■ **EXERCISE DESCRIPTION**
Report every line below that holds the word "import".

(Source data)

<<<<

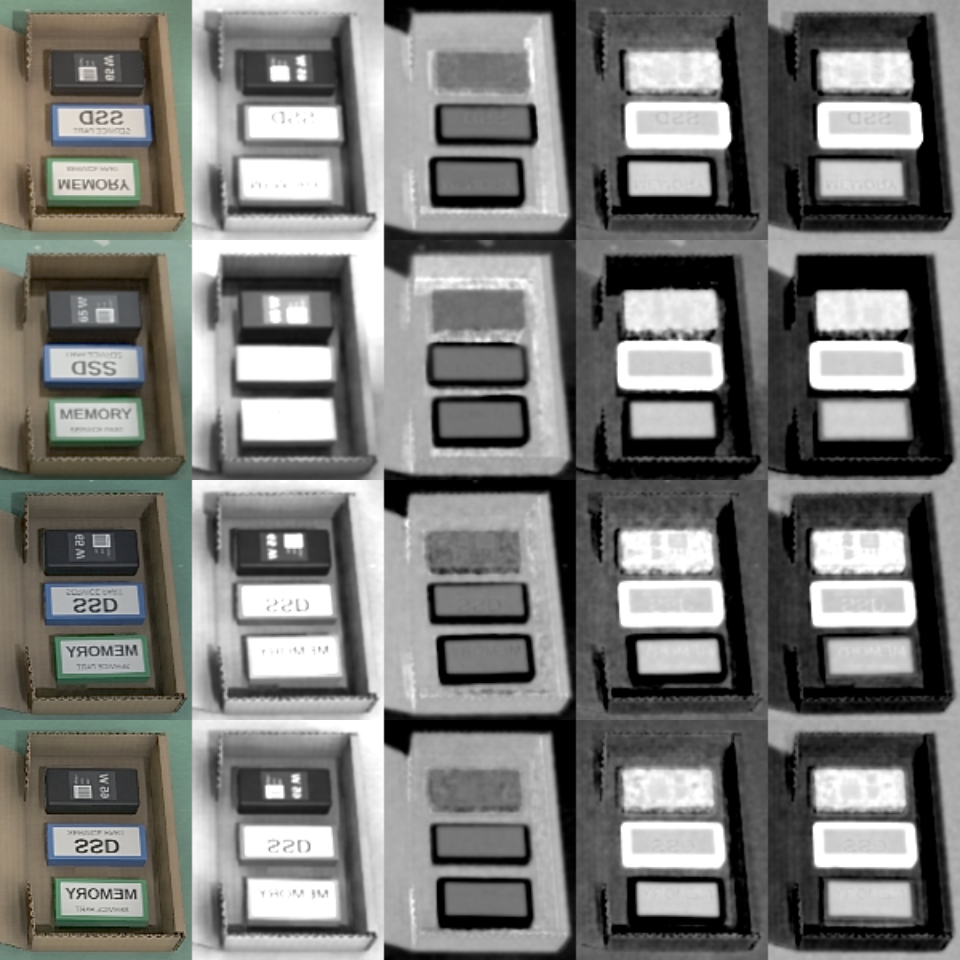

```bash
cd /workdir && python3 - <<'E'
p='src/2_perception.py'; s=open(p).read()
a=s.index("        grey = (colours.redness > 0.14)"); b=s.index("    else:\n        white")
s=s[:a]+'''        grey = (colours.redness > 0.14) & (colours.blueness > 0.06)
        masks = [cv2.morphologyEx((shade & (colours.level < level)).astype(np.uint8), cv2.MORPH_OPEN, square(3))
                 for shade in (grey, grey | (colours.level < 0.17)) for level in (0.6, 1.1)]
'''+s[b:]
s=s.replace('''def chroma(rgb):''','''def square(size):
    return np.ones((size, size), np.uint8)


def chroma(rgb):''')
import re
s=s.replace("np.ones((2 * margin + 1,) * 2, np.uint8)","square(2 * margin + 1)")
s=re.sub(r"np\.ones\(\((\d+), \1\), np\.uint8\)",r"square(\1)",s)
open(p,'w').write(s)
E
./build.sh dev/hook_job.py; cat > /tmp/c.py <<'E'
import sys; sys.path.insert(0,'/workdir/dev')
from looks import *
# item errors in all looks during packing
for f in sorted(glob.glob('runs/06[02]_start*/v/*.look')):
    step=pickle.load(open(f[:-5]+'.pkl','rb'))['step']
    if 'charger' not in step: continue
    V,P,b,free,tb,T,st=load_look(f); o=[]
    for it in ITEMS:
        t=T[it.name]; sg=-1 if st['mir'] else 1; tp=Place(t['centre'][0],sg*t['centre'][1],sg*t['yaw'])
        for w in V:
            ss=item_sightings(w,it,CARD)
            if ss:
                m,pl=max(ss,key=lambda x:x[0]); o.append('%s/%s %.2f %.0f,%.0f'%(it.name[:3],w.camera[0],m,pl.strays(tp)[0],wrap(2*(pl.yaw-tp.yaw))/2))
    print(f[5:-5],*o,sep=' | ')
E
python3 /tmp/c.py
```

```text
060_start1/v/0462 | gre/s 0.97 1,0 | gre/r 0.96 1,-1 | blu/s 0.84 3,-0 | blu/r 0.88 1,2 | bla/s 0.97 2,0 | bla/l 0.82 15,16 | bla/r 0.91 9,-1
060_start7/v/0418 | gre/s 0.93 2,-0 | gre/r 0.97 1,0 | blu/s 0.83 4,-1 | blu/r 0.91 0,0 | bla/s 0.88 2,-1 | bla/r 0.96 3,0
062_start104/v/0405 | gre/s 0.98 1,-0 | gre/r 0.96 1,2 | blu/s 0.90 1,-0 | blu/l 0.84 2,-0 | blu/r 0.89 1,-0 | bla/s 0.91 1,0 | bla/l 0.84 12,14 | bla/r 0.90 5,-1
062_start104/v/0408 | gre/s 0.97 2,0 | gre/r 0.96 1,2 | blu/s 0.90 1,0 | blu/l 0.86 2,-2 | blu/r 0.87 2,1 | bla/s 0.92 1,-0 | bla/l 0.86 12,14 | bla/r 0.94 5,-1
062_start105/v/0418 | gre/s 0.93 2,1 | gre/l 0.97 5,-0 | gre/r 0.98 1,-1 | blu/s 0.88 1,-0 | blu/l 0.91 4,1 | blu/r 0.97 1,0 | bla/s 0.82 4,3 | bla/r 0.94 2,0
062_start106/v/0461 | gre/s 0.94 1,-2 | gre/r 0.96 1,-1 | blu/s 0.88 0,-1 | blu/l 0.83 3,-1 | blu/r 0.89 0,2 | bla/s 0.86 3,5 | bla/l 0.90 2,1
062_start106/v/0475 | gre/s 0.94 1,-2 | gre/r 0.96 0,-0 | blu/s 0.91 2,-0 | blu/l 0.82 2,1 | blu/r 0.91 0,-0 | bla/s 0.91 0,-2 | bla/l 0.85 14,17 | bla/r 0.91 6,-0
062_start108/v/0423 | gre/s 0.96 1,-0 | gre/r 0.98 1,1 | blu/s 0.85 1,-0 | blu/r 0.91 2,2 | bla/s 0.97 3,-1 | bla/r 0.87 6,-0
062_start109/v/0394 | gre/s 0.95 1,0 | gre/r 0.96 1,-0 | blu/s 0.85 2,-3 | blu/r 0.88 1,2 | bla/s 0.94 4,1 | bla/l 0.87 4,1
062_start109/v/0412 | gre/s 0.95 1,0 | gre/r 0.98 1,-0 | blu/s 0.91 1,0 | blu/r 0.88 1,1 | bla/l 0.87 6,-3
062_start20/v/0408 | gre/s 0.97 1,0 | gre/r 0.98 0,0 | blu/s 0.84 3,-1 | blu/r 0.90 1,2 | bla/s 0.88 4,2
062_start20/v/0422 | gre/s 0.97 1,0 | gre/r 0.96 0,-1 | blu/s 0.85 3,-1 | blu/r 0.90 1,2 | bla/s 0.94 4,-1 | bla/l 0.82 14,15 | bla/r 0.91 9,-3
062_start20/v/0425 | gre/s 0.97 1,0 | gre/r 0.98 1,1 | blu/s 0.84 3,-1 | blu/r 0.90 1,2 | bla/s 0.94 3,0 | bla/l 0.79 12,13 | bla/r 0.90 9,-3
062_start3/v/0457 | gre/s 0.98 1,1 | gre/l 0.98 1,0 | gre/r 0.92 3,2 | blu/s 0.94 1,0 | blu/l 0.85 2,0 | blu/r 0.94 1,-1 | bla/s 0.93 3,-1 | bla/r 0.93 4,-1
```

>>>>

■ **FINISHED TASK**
import re
import sys; sys.path.insert(0,'/workdir/dev')
from looks import *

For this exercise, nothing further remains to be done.